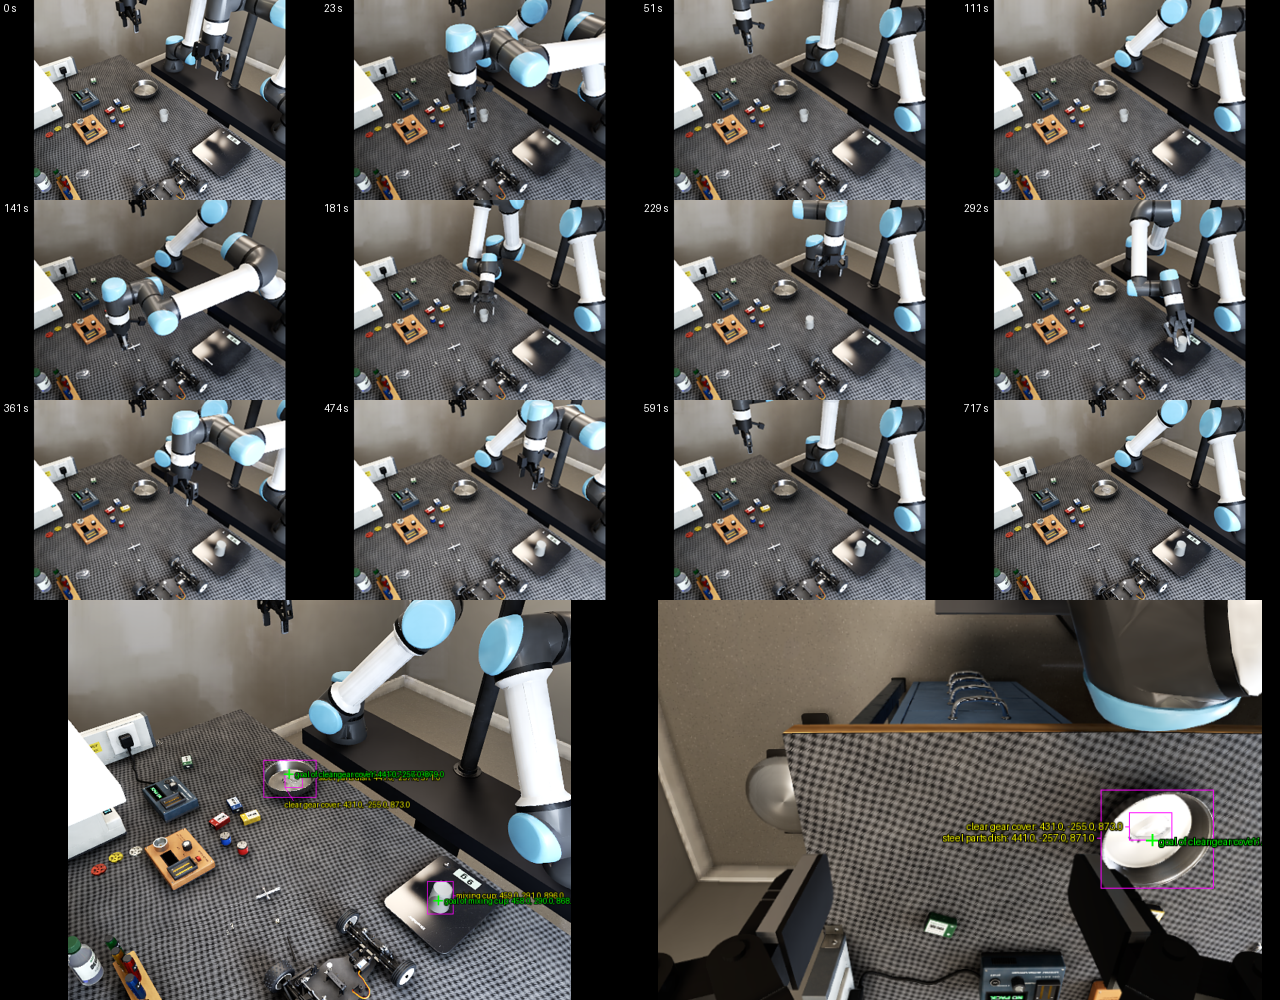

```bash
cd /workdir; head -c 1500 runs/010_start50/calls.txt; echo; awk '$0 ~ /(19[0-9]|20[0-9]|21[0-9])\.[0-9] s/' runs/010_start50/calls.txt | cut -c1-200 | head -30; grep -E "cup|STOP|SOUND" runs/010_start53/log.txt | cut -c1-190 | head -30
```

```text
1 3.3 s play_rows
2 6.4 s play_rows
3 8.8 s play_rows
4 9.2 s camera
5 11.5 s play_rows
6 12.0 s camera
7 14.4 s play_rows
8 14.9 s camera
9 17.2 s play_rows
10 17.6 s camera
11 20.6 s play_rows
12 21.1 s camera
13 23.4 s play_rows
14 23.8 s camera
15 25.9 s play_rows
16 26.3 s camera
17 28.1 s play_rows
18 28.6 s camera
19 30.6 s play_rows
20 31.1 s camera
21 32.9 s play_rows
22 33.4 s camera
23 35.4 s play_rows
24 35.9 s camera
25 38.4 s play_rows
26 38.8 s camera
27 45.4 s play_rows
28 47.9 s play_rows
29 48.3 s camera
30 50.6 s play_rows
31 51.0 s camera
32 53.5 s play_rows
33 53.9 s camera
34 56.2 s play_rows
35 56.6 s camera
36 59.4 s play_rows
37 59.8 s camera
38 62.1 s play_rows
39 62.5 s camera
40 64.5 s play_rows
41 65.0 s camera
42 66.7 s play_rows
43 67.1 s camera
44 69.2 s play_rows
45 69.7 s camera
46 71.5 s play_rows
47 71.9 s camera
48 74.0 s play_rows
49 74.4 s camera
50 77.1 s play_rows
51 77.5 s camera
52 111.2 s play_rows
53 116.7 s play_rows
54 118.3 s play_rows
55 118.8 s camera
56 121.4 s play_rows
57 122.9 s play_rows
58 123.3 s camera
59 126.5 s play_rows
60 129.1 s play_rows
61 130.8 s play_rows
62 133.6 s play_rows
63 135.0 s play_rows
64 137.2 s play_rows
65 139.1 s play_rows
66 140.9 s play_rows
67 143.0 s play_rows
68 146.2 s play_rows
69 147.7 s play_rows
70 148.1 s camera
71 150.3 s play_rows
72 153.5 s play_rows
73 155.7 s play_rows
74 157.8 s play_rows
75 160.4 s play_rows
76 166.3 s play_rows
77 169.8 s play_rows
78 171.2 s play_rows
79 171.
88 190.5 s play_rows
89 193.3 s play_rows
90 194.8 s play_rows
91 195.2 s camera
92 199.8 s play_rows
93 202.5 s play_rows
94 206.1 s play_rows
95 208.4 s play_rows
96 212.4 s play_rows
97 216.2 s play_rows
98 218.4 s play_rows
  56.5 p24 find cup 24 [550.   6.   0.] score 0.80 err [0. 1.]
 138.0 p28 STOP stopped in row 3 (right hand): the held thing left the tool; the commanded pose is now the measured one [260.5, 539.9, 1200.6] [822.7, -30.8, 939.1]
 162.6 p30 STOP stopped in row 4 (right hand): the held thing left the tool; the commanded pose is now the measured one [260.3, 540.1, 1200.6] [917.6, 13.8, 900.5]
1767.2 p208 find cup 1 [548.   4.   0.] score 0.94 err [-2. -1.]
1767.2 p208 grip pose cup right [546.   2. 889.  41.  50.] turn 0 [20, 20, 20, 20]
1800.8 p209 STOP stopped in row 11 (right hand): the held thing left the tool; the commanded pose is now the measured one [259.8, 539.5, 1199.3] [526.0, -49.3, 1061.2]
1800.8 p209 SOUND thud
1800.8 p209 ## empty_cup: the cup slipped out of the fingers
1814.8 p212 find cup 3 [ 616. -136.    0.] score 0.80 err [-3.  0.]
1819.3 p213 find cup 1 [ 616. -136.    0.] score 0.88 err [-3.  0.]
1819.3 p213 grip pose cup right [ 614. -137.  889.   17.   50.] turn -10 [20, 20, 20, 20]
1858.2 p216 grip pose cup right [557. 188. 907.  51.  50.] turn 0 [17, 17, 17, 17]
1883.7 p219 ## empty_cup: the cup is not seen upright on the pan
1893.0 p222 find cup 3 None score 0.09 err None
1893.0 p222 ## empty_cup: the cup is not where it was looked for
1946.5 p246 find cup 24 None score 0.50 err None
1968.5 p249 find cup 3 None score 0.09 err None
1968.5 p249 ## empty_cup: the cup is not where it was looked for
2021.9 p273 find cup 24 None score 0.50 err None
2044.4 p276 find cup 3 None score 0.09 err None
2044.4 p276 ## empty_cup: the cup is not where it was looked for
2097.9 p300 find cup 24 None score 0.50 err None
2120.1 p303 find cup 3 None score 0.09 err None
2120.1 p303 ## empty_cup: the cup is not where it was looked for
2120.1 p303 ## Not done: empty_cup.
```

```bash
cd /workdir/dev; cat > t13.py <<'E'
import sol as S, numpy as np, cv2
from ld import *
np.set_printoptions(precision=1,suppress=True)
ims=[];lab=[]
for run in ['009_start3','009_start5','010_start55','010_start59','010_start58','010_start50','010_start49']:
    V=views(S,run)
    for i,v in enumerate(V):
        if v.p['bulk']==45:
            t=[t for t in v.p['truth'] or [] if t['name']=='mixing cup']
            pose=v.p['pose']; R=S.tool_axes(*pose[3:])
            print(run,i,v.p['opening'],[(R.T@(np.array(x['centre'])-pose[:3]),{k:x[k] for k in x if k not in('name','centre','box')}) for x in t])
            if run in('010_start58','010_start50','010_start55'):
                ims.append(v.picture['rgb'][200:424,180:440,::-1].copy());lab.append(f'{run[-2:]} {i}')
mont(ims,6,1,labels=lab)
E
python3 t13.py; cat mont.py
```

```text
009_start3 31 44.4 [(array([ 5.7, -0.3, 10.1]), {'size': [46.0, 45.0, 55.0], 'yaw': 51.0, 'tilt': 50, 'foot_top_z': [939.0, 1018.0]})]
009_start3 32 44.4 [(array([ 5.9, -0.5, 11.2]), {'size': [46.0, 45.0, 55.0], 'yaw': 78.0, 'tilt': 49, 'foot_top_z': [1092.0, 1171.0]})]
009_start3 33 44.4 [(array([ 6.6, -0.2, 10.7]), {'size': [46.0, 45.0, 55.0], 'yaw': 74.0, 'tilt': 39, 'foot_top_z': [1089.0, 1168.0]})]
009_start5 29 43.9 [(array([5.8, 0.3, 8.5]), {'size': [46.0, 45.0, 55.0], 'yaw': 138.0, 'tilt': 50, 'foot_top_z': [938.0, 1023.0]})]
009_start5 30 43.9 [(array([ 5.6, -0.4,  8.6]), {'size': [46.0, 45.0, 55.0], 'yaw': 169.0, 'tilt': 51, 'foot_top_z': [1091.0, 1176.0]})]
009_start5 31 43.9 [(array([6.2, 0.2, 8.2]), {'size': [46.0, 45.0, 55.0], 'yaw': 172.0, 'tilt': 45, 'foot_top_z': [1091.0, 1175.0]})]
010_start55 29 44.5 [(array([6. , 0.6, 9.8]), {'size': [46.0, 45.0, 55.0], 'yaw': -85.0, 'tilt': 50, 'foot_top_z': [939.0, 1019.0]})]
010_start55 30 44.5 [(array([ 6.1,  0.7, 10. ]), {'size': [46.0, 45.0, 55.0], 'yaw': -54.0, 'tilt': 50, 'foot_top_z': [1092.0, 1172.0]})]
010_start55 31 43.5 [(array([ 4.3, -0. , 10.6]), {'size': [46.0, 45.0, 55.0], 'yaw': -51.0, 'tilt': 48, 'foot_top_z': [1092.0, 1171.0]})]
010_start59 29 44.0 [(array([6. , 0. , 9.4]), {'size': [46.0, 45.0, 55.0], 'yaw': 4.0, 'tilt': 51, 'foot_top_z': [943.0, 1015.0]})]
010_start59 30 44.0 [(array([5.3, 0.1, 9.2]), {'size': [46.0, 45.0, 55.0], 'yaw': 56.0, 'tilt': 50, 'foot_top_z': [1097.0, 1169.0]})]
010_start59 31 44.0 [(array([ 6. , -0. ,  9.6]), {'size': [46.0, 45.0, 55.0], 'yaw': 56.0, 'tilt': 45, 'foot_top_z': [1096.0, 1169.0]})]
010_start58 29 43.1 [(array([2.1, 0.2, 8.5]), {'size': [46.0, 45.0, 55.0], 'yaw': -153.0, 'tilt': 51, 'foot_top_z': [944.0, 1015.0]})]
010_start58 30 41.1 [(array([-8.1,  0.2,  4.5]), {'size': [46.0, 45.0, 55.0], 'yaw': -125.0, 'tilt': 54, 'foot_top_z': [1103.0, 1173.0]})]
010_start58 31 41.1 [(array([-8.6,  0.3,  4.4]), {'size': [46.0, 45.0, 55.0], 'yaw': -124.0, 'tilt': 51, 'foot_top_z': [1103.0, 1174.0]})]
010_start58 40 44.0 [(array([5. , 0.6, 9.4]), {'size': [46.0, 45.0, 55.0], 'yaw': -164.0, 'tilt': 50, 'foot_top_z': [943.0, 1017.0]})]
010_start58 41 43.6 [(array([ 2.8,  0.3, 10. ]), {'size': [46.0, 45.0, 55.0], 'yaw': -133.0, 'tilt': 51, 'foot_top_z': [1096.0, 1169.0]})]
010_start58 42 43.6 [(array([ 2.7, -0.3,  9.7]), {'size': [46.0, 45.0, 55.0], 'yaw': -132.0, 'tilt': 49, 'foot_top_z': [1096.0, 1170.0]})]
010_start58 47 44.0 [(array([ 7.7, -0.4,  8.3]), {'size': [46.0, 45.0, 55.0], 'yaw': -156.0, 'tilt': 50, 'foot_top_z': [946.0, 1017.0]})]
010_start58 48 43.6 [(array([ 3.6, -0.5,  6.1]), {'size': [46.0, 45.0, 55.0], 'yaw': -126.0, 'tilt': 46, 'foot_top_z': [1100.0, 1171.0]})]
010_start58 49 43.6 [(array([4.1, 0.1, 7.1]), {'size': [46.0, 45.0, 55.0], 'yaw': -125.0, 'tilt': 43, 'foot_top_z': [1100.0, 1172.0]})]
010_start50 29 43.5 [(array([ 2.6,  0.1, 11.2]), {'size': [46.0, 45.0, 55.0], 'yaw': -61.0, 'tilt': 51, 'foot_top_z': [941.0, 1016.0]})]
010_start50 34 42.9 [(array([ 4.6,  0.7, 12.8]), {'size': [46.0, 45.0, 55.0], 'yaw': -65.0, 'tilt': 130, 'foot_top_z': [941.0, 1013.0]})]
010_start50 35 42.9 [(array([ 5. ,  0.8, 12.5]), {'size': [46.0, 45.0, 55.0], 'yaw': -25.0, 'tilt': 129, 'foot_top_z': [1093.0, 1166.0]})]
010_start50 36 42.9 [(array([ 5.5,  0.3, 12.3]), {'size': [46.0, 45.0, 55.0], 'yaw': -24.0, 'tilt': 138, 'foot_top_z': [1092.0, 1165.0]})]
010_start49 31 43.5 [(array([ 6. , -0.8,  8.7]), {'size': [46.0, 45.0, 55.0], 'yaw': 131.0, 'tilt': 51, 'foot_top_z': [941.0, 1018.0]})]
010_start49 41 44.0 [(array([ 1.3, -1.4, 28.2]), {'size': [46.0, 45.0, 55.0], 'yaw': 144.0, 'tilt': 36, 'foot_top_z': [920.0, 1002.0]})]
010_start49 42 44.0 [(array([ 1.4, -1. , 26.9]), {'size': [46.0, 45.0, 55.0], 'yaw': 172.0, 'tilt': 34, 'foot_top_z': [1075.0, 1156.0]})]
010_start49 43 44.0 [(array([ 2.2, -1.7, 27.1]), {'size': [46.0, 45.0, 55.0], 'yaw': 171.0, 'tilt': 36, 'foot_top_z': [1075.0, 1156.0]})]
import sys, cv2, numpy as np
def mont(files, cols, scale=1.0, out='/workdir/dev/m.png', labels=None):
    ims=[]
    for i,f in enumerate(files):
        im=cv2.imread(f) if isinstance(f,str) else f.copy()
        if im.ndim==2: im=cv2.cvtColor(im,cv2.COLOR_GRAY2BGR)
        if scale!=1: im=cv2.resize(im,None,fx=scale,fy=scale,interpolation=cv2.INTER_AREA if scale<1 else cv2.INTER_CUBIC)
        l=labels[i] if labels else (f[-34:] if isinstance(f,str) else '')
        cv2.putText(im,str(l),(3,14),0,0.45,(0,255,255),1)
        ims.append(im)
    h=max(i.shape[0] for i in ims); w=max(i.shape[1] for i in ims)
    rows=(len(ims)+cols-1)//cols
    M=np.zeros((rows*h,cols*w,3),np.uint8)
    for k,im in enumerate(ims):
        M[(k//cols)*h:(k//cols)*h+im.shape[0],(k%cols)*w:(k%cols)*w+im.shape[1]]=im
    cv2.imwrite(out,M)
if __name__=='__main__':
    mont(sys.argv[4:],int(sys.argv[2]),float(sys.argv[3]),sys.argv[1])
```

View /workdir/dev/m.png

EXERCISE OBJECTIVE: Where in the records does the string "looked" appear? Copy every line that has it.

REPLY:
1893.0 p222 ## empty_cup: the cup is not where it was looked for
1968.5 p249 ## empty_cup: the cup is not where it was looked for
2044.4 p276 ## empty_cup: the cup is not where it was looked for
2120.1 p303 ## empty_cup: the cup is not where it was looked for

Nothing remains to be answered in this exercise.